Got the blues? quick, write a song! You only need three chords. Okay. Done? Good.
Now sit tight for two weeks and hopefully you'll feel better. If not, then head to your doc and get some help, because you might be clinically depressed. Sort of. Then again, say some, maybe not.
Good gosh. If you think there's an easy way to find out if you're suffering from a bout of melancholy or actually clinically depressed, chemical imbalance and all, think again.
There are lots and lots of points of view on the subject. And, of course, some believe it's all a conspiracy and the pharmaceutical companies are out to bleed us dry one phony diagnosis at a time. (Insert evil pharmaceutical company laughter here.) A less unilateral critique warns that we at least need to take another look at the way diagnoses are being arrived at.
Who's right? It seems there may be no obvious answer.
Bottom line, if sadness persists, don't keep it to yourself. Talk to someone you trust.
What the experts say
"To diagnose clinical depression, a patient must have five of the following symptoms for two weeks or more. These are remembered by the phrase Face is sad': fatigue, appetite change, concentration impairment, esteem (deterioration), interest (loss of), sleep disturbance (insomnia or constant sleeping), suicidal thinking, anxiety, depressed mood. Depression is not obvious, because people consider being sad a normal part of life. We under-diagnose it. That doesn't mean we should be giving everybody antidepressants. One of the first steps is talking therapy ."

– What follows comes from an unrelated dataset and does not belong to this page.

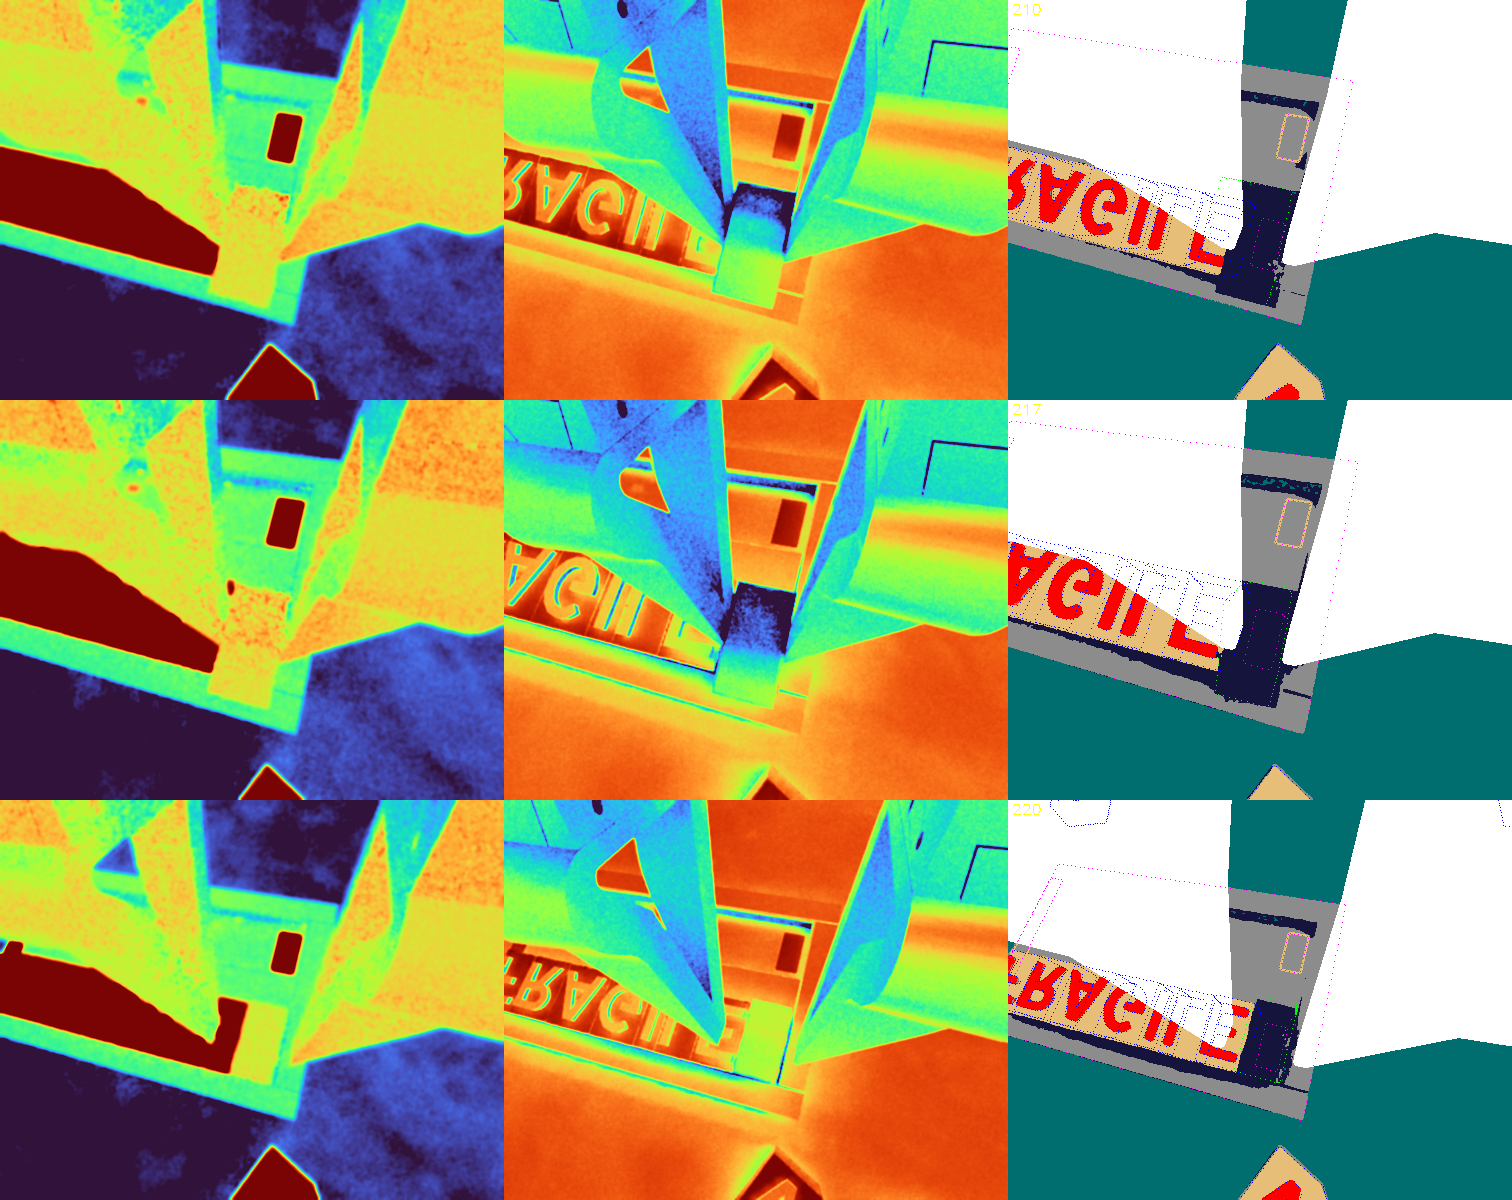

MARK BERBER , consultant psychiatrist, Markham General Hospital, lecturer, department of psychiatry, U of T
"By calling melancholy depression,' you're taking an experience that has been reported for thousands of years among millions of people and calling it a disease. If you pathologize something, you allow people to think of themselves as sick, which contributes to their overall sense of deficiency and withdraws attention from things they could do something about, whether it's a bad marriage or a bad job. You try to make an intolerable situation tolerable, which may be good if you can't do anything about it, but not so good if you can. When you make a disease out of melancholy, you tell people they have a chemical imbalance, which encourages them to think of themselves as collections of neuro-chemicals. This has a profound impact on how they behave. The distinction between melancholy and depression is fictional. It's a distraction from the real question, which is why a whole lot of people are unhappy.'
GARY GREENBERG , psychotherapist, New London, Connecticut
"The Achilles heel of the current set of criteria for depression is that, apart for loss of a loved one, it doesn't allow an exception in the diagnosis for a disaster you may be responding to normally with grief or sadness. We all know that sudden separation from a lover, betrayal, loss of a valued job or diagnosis of a medical condition in yourself or a loved one are capable of causing two weeks of symptoms that make up the diagnosis of depression. That means a lot of folks who would qualify under the system of diagnosis are actually normal. The consumer of mental health services should be aware that this sort of symptom-checklist diagnosis may lead to over-diagnosis ."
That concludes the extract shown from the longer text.